An easy 5-ingredient creamy Cherry Salad. A refreshing twist on traditional cherry pie. This Cherry Fluff Salad gets rave reviews from my family. It couldn’t be any easier to make for the summer season!
If you’re looking for the next potluck side dish or dessert to bring to a graduation party or potluck dinner, I have you covered. This vintage cherry pie salad has been a family favorite for years. You may even hear it go by the name fluff salad. It’s the same great dish and there are so many different ways to change up the recipe but this is always how my mother made it.
WHAT IS CHERRY FLUFF SALAD
We’re just a few weeks away from the start of summer and the potluck season will officially be here.
Typically served as an American dessert, cherry fluff salad is another type of no-bake summer dessert that’s a twist on the classic Ambrosia Salad that’s been around for generations in the United States. It is a popular cool whip dessert that can be made for Mother’s Day, Easter, Thanksgiving, 4th of July, and Christmas. Because it’s a no-bake potluck dessert that’s served cold, it’s refreshing on a hot summer night. It can also be referred to as a sugar salad (in the south), cherry angel salad, cherry dump salad, and a cherry pie filling dessert.
Since cherry season is typically during the summer months, feel free to use your own homemade cherry pie filling in place of store-bought pill filling. My mom is big into canning her own summer berries to make desserts with later during the year. This is the perfect recipe to use those fresh summer cherries in.
HOW TO SERVE CHERRY FLUFF SALAD
Cherry fluff salad is the perfect side dish or dessert to serve for a potluck, summer party or barbecue with friends. Serve it cold on a summer night.
HOW TO MAKE CHERRY FLUFF
This refreshing summer dessert salad can be made the same day its served. It doesn’t require hours of refrigeration or need time to rest, however, I like to give it at least an hour of resting time. That way, the juices have time to soak into the marshmallows and expand.

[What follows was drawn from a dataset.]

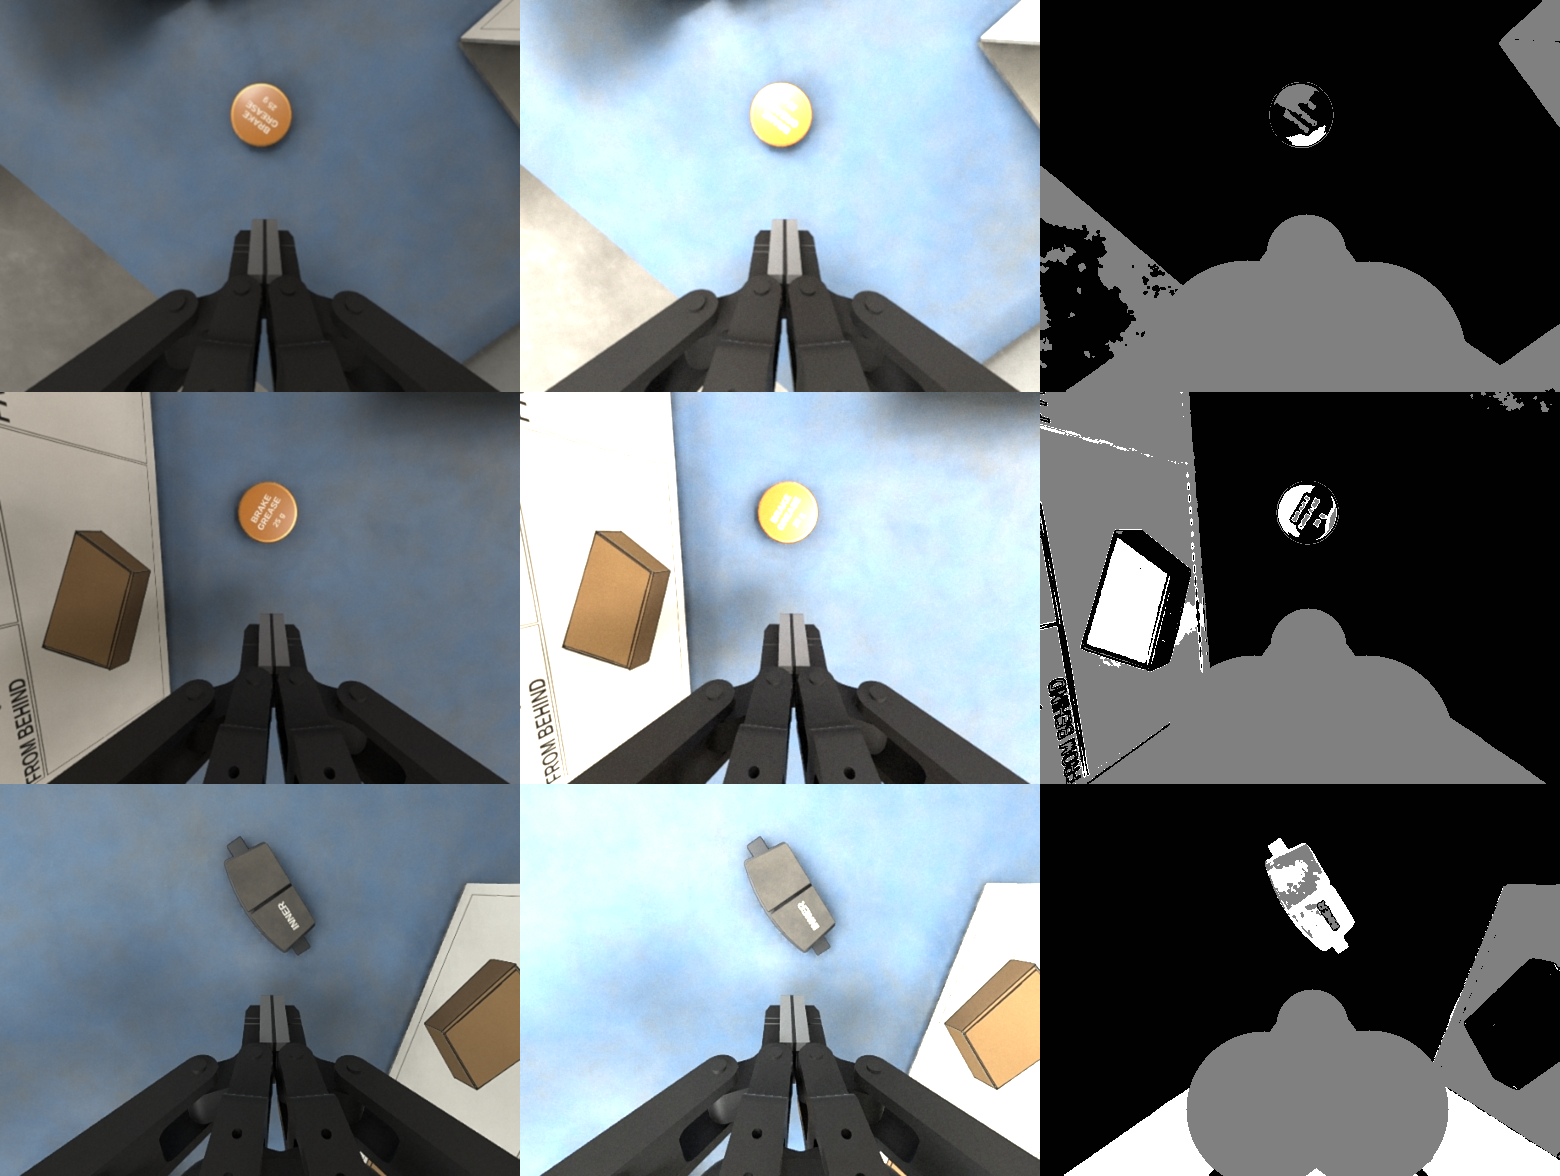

To make this cool cherry summer dessert, combine the pineapple chunks, cherry pie filling, marshmallows, sweetened condensed milk, whipped cream topping, and almond extract to a bowl. Give the fluff salad a good mix to combine all the ingredients. Next, refrigerate the whipped cream cherry salad until it’s time to serve.
If you plan on serving this the next day, hold off on adding the pineapple juice. Simply drain the juice from the can and just add the crushed pineapple. Because marshmallows are made with sugar, they will soak up any juice and expand then as the sugar melts they will weep the longer it sits. It’s not really a problem, but just know that if you plan on serving this the following day, the cherry salad won’t be as firm as day one. It will have more juices in the mixture.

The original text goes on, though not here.